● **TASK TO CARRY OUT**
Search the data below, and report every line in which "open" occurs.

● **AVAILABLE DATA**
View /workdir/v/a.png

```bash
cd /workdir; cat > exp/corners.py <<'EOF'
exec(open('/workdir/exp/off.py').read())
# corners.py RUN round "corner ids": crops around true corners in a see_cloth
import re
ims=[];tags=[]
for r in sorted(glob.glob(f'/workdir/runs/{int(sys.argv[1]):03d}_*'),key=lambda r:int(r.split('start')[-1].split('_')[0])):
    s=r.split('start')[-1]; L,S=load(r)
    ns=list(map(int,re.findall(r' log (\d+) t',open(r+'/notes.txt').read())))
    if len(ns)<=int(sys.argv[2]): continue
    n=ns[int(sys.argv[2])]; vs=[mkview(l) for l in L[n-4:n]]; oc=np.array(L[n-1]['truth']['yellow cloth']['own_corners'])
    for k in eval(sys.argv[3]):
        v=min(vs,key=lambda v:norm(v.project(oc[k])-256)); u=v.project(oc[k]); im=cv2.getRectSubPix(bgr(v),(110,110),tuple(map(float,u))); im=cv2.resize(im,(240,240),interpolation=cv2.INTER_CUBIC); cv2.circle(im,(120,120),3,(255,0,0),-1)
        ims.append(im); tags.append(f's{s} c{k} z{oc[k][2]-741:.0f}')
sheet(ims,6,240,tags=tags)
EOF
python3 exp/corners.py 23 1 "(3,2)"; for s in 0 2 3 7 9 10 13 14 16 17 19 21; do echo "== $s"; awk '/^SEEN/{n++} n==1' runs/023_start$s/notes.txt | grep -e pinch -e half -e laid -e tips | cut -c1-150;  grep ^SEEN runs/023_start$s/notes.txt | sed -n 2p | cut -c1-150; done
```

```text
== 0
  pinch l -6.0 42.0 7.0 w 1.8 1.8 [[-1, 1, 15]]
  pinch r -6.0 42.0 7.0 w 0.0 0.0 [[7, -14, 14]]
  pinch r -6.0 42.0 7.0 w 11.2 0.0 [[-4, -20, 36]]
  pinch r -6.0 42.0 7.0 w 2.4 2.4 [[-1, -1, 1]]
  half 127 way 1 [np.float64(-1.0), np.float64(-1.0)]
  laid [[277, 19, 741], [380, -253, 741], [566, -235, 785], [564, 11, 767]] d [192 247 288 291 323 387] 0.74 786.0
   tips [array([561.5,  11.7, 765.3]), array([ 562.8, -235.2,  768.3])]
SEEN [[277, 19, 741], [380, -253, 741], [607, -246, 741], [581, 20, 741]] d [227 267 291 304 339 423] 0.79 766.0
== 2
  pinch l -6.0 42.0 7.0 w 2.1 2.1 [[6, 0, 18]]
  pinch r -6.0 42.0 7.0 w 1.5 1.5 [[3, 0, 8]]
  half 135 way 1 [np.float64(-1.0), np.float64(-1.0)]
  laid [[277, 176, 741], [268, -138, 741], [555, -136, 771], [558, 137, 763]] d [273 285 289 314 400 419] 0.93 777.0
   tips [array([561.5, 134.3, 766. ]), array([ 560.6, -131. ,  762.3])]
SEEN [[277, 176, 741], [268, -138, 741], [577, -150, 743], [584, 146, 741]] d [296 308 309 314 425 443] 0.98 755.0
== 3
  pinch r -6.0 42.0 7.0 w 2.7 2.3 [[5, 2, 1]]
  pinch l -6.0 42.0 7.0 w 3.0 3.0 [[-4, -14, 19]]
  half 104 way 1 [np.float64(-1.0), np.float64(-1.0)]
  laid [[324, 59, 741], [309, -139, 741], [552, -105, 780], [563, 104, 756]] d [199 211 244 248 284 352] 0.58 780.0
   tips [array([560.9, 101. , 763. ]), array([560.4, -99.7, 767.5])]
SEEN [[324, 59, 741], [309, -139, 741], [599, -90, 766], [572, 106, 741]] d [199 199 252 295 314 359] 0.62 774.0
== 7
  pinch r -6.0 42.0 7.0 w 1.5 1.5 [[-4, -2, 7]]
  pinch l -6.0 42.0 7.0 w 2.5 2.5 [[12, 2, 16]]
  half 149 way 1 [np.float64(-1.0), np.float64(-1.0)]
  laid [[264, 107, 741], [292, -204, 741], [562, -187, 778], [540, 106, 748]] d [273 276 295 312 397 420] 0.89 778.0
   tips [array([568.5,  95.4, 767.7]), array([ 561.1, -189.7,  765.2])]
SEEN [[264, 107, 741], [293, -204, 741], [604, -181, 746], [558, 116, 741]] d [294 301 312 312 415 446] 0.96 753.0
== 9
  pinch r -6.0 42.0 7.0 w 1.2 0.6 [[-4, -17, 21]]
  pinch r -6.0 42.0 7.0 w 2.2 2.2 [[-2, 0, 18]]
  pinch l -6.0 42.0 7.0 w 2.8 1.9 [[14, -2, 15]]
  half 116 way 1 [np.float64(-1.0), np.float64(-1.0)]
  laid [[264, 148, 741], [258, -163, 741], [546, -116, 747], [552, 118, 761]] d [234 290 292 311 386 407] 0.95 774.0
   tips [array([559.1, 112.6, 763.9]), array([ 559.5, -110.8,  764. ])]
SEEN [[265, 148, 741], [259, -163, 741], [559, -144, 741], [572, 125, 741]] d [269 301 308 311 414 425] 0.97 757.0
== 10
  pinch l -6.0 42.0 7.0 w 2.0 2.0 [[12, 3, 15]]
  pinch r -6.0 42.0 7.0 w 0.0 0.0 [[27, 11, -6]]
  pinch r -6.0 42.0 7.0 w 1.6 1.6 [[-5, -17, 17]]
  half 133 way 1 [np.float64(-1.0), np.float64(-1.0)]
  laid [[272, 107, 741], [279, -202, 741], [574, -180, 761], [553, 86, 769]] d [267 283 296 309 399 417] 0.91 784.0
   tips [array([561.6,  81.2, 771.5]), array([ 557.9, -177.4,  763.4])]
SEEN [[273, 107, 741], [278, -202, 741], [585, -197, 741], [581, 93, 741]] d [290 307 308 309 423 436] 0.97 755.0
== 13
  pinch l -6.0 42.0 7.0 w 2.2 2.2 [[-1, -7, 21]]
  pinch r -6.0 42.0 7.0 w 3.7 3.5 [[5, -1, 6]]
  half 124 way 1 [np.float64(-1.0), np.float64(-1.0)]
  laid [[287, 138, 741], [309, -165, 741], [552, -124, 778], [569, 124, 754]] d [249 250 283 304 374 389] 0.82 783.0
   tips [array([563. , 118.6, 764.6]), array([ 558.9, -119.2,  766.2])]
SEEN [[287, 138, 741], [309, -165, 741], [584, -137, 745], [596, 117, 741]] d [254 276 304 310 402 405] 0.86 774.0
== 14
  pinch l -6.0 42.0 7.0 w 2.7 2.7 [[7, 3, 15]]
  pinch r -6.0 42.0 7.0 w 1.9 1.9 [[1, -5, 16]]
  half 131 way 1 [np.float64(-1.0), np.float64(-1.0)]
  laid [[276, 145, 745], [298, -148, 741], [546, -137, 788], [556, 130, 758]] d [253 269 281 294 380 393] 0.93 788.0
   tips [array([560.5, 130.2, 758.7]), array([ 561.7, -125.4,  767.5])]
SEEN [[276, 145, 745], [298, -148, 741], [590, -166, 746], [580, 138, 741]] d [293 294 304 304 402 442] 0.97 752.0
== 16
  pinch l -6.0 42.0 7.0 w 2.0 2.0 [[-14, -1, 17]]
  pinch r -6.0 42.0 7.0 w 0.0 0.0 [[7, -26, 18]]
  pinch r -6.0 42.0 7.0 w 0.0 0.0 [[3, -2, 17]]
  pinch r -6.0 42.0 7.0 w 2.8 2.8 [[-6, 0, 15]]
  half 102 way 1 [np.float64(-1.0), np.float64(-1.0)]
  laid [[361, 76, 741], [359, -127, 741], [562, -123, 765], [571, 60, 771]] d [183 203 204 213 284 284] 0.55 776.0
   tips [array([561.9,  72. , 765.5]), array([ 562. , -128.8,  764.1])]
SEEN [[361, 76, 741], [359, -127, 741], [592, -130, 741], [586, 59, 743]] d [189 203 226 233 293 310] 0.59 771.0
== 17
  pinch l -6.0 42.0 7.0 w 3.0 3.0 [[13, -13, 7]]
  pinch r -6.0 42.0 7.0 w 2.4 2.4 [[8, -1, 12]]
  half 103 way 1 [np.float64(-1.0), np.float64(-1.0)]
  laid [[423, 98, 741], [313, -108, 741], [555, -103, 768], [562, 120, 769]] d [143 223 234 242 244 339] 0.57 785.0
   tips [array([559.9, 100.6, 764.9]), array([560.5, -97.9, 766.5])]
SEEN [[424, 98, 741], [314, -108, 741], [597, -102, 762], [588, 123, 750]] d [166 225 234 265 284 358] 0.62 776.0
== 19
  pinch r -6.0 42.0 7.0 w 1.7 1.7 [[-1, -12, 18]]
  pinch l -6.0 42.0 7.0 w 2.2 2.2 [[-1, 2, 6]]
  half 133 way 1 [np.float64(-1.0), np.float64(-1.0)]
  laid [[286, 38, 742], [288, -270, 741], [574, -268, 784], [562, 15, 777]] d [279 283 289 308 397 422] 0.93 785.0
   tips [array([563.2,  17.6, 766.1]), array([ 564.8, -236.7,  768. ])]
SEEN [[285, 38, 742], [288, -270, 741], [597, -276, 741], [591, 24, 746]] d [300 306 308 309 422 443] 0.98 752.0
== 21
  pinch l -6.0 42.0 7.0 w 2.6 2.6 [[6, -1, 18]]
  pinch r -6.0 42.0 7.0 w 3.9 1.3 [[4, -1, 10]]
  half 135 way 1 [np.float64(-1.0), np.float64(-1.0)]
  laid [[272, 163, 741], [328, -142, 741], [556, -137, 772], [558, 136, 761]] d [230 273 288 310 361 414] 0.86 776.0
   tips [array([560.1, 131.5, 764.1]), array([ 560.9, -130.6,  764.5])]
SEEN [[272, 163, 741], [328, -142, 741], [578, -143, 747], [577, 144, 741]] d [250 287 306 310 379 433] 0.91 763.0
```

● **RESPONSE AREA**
exec(open('/workdir/exp/off.py').read())
    ns=list(map(int,re.findall(r' log (\d+) t',open(r+'/notes.txt').read())))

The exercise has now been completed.